Fans, as is to be expected, were not exactly pleased. After Chord Overstreet wasn't made a series regular (and declined to return as a guest star), canning more fan favorites wasn't a popular choice.

Then, things turned around. At Comic-Con last weekend, executive producer Brad Falchuk told fans in a panel discussion that The Hollywood Reporter misquoted Ryan Murphy.

"Because they're graduating doesn't mean they're leaving the show. If you have Lea Michele under contract, you don't say, 'We're gonna let you go.' It was never our plan or our intention to let them go. They are not done with the show after this season," he said.

ryan-murphy.jpgNow, Murphy has changed his tune yet again. He tells Deadline that a post-graduation spin-off was in the works for the characters, and that Colfer, Michele, Monteith, and Naya Rivera had been involved in the discussions. "When I say they're seniors and they're not coming back to the show, what I did not say is they're not coming back to the show because there will be another show," he says.

He also says that Colfer wasn't being honest when he claimed he'd learned of his firing via Twitter. "All of us, the studio, the network, were like, 'OK, that isn't exactly cool,' because we involved all three of them in that decision," he says, adding, "I think that I can say on behalf on Brad and myself that if [Colfer, Monteith, and Michele] tried to spin it that they were under the thumb of the evil showrunners who were trying to manipulate them, I say, 'Well, I'm sorry about that. They know that's not true.'"

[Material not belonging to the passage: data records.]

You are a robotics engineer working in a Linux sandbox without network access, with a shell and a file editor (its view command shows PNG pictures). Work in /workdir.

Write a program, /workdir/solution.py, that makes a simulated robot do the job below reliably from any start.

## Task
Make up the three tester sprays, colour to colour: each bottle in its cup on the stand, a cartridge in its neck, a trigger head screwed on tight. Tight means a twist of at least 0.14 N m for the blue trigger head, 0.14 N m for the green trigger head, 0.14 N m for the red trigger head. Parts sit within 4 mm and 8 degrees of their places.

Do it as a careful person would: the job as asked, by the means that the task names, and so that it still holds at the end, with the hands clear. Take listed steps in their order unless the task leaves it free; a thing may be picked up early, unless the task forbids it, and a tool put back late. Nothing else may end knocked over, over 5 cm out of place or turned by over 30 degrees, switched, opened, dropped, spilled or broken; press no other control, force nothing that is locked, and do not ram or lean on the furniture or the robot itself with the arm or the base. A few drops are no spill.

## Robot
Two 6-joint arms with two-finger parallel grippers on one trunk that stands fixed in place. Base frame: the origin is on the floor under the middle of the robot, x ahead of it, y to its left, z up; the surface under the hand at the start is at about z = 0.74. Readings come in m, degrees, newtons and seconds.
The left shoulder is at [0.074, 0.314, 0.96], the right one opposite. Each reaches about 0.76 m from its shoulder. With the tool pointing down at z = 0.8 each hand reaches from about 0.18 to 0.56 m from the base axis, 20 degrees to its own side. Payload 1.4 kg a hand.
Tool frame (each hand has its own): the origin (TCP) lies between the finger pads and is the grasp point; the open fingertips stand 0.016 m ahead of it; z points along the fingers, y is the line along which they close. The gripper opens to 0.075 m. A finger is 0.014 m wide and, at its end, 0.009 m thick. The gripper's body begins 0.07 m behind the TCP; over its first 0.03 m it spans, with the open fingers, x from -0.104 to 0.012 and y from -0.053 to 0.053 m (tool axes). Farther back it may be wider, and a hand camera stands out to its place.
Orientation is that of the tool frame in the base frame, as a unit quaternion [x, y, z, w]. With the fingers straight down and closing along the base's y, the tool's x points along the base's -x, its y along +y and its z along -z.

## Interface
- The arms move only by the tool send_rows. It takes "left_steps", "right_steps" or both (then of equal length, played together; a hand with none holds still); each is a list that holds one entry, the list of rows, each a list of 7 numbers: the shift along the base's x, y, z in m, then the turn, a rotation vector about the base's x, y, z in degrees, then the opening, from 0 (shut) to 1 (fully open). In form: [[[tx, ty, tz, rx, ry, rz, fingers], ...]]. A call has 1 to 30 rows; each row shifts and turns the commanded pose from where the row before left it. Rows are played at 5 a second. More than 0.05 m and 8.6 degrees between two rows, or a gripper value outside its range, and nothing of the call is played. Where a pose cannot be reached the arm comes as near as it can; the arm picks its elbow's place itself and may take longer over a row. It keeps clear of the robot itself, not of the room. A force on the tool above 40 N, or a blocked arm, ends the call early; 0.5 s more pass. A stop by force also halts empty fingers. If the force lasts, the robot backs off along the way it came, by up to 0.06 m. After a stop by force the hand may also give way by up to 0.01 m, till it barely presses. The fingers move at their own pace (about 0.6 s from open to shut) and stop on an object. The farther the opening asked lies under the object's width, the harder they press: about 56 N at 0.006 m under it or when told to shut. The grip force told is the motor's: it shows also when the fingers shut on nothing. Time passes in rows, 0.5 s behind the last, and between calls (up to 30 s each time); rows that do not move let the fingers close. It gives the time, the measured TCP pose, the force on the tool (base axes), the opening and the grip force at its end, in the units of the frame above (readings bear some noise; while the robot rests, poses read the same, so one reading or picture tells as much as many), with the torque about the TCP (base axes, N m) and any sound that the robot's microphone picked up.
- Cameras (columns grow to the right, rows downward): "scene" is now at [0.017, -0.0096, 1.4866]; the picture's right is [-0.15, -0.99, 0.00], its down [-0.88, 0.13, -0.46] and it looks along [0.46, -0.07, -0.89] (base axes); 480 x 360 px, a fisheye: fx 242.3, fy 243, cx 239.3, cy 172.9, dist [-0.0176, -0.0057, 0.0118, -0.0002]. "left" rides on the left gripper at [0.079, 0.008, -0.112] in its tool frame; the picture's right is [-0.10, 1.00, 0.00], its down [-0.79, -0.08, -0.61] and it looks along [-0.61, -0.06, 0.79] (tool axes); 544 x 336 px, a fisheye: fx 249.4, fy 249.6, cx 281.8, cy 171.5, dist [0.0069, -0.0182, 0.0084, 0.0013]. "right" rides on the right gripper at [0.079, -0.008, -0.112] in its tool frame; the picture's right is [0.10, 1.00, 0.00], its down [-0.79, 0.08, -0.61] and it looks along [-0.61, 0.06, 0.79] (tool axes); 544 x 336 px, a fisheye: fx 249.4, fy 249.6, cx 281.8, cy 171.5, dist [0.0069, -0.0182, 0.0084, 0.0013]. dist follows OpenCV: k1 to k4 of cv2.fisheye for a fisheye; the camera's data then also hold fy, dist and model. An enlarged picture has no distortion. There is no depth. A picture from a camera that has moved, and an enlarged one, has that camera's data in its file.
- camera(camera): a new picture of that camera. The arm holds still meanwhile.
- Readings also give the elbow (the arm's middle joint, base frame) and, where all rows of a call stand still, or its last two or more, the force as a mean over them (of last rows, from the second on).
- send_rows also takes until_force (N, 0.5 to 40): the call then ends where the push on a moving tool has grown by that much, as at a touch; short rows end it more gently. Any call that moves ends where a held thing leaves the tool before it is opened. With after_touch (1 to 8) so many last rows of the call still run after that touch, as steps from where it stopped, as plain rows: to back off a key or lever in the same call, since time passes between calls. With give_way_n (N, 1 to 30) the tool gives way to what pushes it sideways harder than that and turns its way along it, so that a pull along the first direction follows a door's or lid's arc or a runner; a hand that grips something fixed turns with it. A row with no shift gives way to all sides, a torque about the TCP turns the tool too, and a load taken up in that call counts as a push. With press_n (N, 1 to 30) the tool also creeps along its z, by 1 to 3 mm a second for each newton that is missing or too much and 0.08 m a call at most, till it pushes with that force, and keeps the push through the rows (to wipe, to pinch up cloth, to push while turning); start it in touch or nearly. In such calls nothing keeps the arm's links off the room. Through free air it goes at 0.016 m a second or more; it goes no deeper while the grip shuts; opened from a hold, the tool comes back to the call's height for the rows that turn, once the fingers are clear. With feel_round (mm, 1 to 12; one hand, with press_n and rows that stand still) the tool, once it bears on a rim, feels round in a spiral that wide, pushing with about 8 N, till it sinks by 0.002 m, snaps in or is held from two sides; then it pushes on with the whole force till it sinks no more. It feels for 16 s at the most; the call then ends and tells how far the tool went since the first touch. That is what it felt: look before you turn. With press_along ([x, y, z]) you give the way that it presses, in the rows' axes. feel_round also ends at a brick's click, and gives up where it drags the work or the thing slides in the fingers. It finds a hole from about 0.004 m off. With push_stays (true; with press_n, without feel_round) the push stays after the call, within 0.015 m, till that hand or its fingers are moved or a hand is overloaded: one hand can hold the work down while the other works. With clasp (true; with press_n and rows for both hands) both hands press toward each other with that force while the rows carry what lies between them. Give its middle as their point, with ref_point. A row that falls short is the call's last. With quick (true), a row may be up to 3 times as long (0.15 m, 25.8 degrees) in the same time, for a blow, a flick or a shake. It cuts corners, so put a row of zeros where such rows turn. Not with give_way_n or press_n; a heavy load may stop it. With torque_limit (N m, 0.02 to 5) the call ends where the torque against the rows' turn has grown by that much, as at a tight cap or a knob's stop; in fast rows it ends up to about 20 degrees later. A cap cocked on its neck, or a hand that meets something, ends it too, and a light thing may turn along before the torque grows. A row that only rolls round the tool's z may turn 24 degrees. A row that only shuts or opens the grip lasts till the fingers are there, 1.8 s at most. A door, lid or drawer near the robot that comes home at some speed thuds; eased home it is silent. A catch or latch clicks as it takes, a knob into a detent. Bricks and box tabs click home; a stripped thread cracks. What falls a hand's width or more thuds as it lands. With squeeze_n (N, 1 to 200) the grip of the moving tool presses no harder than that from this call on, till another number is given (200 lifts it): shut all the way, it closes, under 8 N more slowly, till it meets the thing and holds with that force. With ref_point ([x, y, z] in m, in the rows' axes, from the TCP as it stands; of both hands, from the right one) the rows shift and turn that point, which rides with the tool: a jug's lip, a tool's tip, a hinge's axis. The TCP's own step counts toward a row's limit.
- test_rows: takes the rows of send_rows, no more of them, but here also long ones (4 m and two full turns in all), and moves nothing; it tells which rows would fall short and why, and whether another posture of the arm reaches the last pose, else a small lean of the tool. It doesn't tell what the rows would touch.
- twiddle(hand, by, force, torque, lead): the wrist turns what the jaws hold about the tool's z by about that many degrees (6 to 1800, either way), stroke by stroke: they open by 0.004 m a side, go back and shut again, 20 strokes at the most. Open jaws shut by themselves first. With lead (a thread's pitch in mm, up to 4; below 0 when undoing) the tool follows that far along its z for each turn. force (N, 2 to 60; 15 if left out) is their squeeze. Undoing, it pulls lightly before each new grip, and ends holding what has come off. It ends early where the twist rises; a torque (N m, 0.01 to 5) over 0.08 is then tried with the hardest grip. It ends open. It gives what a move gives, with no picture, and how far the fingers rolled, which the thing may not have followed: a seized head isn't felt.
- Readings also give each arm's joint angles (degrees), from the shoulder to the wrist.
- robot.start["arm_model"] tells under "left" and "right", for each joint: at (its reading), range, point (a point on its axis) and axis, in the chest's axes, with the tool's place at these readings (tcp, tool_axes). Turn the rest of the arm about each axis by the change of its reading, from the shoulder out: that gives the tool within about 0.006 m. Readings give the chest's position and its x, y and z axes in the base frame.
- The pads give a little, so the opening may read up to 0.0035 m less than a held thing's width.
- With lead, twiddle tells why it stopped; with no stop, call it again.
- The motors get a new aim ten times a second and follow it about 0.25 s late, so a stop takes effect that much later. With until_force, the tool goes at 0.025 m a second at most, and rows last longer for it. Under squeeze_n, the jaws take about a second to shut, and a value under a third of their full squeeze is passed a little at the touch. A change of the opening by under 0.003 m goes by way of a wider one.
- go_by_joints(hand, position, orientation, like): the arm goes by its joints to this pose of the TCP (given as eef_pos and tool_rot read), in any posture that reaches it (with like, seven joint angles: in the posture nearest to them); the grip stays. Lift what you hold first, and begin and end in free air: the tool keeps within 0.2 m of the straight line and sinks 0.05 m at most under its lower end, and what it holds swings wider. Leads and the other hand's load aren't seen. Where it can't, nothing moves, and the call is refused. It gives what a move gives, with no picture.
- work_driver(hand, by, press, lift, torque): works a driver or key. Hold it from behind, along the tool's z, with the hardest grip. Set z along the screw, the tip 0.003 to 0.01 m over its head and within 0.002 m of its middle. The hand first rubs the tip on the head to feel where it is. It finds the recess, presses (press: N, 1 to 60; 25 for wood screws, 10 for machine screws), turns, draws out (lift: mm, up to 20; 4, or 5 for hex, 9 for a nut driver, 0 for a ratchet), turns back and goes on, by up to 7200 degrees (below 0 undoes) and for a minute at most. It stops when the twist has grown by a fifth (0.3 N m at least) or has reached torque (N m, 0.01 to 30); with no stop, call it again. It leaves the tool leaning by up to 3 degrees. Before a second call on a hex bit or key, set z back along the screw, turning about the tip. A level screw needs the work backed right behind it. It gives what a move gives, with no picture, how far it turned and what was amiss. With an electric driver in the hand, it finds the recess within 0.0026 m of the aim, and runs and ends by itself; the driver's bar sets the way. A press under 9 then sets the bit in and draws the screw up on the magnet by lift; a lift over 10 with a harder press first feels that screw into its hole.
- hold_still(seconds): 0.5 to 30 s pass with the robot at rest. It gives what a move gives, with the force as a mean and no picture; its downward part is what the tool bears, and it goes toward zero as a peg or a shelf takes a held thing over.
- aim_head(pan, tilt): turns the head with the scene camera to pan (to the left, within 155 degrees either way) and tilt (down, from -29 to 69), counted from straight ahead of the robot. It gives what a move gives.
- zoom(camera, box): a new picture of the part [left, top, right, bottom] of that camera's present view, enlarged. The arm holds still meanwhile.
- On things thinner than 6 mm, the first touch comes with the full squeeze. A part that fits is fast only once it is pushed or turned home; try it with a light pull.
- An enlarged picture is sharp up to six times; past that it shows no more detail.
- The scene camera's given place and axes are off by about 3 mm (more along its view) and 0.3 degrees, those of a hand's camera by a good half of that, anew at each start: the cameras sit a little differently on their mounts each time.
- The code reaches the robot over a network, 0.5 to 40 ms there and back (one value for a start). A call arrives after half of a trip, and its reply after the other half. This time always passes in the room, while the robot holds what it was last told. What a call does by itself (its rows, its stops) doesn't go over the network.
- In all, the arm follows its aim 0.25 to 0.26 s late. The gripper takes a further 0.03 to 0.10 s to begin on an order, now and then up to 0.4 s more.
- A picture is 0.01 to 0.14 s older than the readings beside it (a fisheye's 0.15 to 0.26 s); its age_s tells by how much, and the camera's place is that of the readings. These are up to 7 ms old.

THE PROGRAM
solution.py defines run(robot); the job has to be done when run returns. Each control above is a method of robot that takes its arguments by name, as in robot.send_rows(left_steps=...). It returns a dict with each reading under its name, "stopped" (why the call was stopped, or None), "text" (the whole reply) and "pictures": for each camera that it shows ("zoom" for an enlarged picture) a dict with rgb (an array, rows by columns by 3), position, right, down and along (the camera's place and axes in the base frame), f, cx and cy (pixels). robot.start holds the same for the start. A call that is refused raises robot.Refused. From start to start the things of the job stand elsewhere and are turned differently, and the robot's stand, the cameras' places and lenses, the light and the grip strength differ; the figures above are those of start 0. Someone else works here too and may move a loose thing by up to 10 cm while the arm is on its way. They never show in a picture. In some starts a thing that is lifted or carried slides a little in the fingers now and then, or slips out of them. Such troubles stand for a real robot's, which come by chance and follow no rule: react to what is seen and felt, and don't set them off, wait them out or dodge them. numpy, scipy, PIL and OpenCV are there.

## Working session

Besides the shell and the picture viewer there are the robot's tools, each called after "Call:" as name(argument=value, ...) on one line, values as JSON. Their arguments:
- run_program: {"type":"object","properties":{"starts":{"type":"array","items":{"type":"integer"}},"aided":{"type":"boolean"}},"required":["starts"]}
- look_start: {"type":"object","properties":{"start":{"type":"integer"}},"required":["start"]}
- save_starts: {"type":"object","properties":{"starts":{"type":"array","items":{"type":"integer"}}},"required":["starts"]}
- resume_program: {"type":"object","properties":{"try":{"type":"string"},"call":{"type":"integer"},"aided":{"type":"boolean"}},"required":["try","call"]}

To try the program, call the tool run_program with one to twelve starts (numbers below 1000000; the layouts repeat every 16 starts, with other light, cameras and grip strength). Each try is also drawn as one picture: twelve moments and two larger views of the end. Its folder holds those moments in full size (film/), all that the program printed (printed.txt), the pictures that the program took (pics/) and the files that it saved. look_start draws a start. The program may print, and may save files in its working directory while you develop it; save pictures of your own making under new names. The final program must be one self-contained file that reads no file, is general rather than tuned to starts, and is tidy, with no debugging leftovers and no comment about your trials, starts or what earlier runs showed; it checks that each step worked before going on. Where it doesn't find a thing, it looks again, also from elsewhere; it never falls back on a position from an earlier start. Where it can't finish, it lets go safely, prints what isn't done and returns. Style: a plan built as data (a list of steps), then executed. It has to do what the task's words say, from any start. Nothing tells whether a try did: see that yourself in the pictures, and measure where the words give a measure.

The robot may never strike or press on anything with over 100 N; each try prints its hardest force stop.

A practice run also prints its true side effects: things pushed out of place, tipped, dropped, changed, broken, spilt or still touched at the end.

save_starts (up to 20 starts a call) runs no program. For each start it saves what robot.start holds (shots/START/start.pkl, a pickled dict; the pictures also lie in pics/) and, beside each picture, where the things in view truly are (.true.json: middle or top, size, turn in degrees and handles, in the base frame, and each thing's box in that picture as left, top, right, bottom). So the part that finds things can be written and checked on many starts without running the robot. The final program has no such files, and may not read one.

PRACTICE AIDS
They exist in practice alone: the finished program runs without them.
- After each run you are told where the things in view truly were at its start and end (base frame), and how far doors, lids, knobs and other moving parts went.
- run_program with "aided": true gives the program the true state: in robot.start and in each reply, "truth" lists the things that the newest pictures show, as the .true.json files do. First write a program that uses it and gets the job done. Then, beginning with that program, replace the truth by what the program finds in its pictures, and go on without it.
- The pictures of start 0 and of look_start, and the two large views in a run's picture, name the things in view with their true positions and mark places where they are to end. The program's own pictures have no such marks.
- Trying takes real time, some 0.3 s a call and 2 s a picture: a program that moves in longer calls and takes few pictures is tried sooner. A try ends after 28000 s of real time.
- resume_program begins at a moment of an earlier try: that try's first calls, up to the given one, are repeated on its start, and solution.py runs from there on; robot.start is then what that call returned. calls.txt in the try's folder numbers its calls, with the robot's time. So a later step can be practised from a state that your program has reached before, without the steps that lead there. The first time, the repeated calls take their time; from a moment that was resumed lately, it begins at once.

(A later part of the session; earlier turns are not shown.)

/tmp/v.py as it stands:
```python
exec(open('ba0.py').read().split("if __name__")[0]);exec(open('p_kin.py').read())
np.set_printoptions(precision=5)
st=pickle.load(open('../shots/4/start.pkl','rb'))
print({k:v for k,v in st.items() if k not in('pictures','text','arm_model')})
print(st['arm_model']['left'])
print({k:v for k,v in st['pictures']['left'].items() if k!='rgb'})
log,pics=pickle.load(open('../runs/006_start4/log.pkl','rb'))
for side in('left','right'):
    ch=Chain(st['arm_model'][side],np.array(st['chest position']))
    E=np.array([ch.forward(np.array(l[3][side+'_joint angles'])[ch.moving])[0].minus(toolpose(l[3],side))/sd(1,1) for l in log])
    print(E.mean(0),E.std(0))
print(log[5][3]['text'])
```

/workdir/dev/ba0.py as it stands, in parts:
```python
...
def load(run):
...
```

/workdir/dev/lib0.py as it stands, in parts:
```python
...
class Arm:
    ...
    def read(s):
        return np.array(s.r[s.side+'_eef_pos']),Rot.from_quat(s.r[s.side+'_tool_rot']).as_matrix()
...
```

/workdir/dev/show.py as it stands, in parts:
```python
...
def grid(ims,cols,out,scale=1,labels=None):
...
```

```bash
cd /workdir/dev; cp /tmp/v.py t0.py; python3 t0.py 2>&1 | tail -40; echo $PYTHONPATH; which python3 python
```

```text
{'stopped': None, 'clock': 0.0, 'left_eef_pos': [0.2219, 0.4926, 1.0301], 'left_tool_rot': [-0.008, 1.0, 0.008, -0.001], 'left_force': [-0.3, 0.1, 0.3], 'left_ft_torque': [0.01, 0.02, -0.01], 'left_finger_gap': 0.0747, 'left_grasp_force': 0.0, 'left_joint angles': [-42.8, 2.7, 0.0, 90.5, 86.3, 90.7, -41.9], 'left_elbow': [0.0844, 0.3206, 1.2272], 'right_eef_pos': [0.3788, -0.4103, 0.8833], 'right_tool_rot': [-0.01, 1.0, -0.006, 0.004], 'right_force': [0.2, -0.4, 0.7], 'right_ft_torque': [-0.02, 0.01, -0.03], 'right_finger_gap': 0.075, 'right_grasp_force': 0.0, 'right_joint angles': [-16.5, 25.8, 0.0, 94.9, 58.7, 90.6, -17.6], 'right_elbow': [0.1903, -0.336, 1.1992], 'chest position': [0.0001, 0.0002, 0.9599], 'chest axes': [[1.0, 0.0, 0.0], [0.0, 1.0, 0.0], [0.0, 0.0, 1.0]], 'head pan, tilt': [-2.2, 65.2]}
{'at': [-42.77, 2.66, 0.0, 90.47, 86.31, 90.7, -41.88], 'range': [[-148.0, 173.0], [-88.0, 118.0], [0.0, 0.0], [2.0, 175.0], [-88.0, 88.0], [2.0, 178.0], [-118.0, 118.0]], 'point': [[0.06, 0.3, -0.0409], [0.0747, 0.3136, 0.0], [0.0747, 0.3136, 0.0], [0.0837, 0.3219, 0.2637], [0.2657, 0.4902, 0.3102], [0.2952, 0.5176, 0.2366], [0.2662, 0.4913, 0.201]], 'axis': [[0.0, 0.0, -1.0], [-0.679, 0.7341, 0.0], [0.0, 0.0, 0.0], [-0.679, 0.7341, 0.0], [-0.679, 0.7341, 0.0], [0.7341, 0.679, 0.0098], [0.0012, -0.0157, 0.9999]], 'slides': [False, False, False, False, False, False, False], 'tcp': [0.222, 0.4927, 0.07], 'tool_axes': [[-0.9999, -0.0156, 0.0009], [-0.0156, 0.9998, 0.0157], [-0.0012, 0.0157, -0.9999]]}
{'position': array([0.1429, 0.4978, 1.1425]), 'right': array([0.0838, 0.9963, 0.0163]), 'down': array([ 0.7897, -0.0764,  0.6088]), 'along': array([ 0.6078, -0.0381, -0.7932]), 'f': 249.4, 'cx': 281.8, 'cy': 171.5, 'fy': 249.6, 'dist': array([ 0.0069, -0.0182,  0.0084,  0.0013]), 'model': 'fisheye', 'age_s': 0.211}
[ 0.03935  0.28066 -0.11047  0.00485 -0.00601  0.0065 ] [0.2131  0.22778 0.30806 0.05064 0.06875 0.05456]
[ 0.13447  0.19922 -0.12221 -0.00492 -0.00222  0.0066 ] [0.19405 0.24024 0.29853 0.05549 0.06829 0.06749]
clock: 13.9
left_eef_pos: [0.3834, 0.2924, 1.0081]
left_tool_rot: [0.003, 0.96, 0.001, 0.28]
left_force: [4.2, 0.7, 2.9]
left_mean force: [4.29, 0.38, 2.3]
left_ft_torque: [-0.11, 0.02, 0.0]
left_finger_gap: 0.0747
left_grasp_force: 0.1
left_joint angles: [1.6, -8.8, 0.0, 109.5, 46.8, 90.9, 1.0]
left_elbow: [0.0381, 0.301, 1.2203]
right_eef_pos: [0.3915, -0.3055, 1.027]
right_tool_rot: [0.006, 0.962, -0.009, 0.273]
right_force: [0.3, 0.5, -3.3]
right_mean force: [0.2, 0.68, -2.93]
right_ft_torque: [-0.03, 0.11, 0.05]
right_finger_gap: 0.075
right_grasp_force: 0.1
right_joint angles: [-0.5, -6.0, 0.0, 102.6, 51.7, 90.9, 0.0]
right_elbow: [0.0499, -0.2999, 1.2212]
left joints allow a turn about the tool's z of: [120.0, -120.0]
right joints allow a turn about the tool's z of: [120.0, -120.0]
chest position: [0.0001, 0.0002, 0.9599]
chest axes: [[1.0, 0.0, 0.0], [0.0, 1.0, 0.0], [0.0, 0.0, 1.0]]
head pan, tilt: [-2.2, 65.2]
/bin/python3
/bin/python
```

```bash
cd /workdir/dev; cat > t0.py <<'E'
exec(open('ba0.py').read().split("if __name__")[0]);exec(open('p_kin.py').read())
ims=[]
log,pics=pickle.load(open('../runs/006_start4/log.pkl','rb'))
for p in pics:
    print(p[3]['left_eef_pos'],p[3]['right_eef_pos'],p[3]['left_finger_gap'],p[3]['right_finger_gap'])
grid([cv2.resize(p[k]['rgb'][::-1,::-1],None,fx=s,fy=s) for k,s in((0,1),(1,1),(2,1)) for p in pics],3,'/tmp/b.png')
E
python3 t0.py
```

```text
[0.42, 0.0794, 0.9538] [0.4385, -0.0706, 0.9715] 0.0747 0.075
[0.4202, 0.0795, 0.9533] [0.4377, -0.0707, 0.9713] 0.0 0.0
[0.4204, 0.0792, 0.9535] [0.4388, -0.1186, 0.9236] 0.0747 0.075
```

As a result of the he-said she-said in the media, Murphy says, they've postponed discussions about the spin-off and may revisit the idea in April. "We were actively talking to actors, we were actively writing, we were actively getting ready to pitch," he says. "'OK, here's the three actors, and they want to do it, so here's the story for them.' Now that that has collapsed. We're not talking about it, we're not pitching it. We're not doing anything for the next several months except for this third season. I would prefer and I know Brad would prefer and I think the actors will prefer to roll up our sleeves and do a really good season and if there is a spin-off, talk about it in April."

If your head is spinning, you're not alone. We're having trouble keeping up with it all, too. It sounds to us like Murphy wanted the best of both worlds. He wanted to promote his show by giving the media half the story -- the intriguing, scandalous, "lead actors are getting fired!" side -- without mentioning the part where it actually wasn't that shocking, because they were headed for an NYC-based sitcom.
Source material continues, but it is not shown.